Bulk powder characterization – During the Silo Day seminar held earlier this year in Zandvliet (Belgium), a range of possible measurement techniques were presented, to investigate whether a bulk material is suitable for storage in silos. Based on a thorough investigation of the material it can be determined what conditions a storage facility must meet to extract the material smoothly from the silo. The short overview given below is a representative extraction of this presentation. Bulk powder characterization and flow properties Flow function Silo design Segregation Bulk powder characterization and Wear Dustiness
Flow properties of powders in silos depend on environmental factors and the properties of the powder. An important feature of the powder is the particle size. In the same silo, 100 micrometers-sized aluminum oxide particles will be able to flow easily, while alumina particles of 50 micrometers bridge formation occurs at the outflow. This product bridge is so stable that the outflow stagnates. The reason for this behavior is that the smaller particles have a greater cohesion so that they are no longer free-flowing. To improve the flow behavior, one can add a “flowing agent” to the cohesive powder. This is an inert, very fine powder which after mixing distributes the aluminum oxide particles. The fine powder serves as a lubricant (“ball bearings”), so that the material still flows. A content of a few tenths of a percent in the flowing agent is already sufficient to improve the flow behavior of the product considerably.
The flow behavior of powders can also be more quantitatively mapped and may even be predicted by determining the shearing forces by means of a shear stress test. Here, the friction in the powder is measured at different consolidation pressures, corresponding to the situation in the silo. From these measurements, a flow function can then be constructed. Chart 1 shows examples of the flow function for powdered sugar. This product is strongly cohesive in its pure form. After adding a flowing agent the flowability changes drastically. The poorly flowing powder has become easy-flowing and accordingly will show a massive different behavior when used in a silo.

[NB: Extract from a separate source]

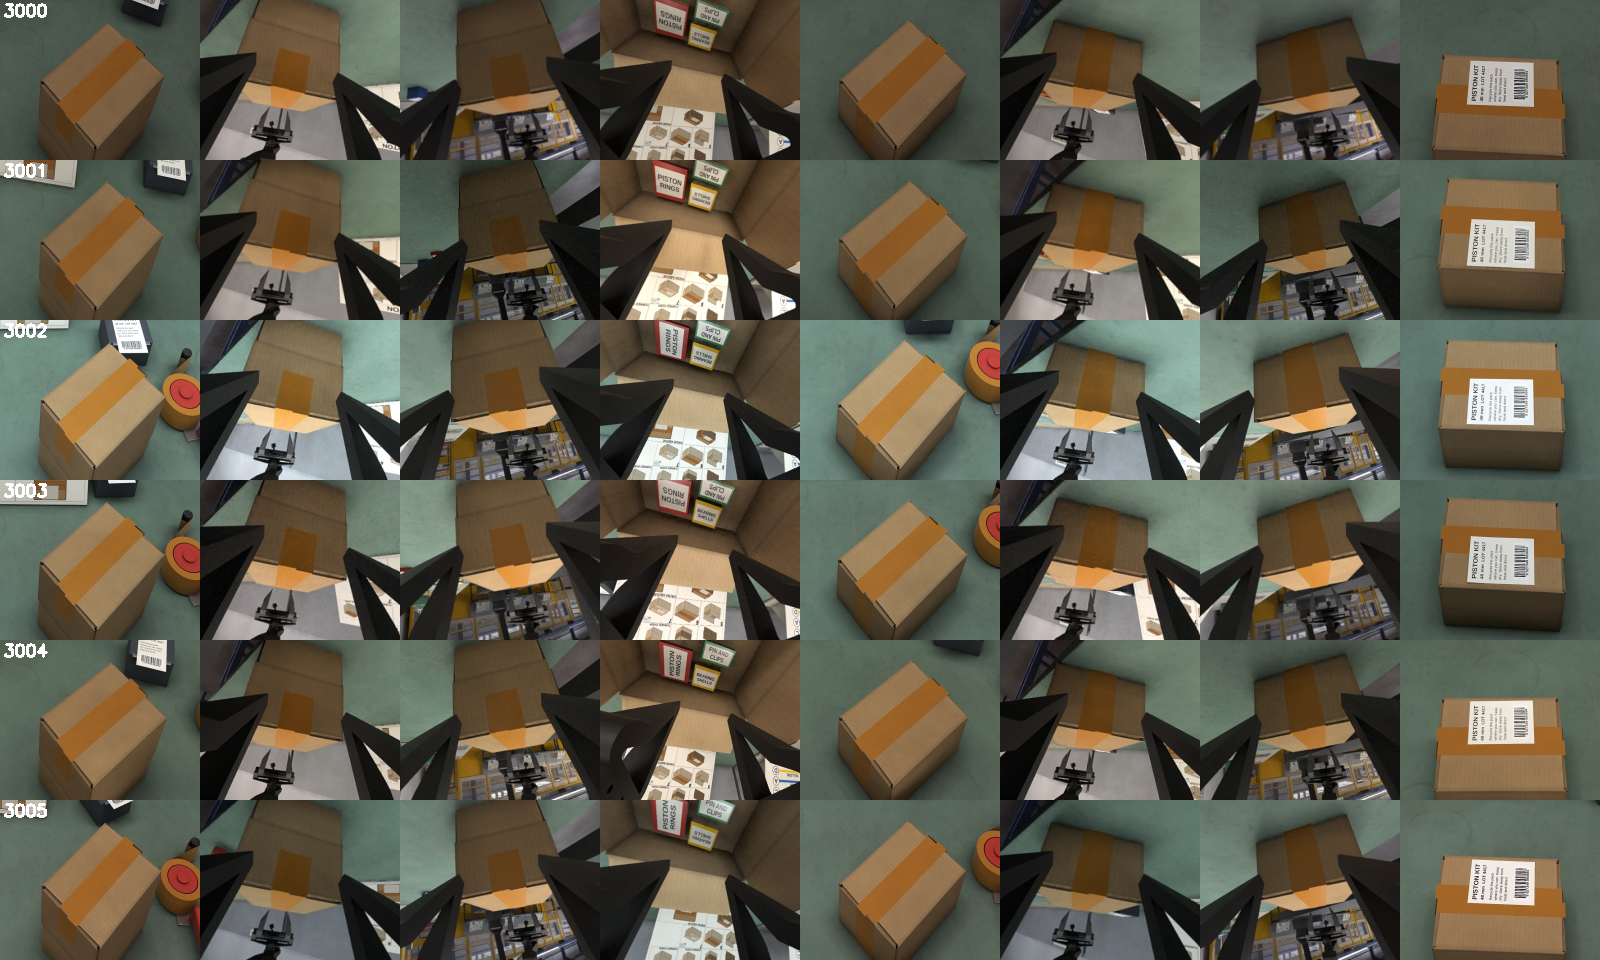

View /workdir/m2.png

In the design stages of a production process, there can be given a great deal of thought to the most optimal geometry of a storage silo as well as explore the best construction material that can be used for the silo (such as polymer, steel, or aluminum). During various analyses of the bulk material, one can, for example, in addition to the bulk density, measure the wall friction in the silo. This approach leads to a silo design in which the outlet opening and hopper angle are fully adapted to the particular bulk material so that a smooth flow is guaranteed. Incidentally, the above mentioned analyses are also carried out in order to examine problems within an operational system in order to provide solutions.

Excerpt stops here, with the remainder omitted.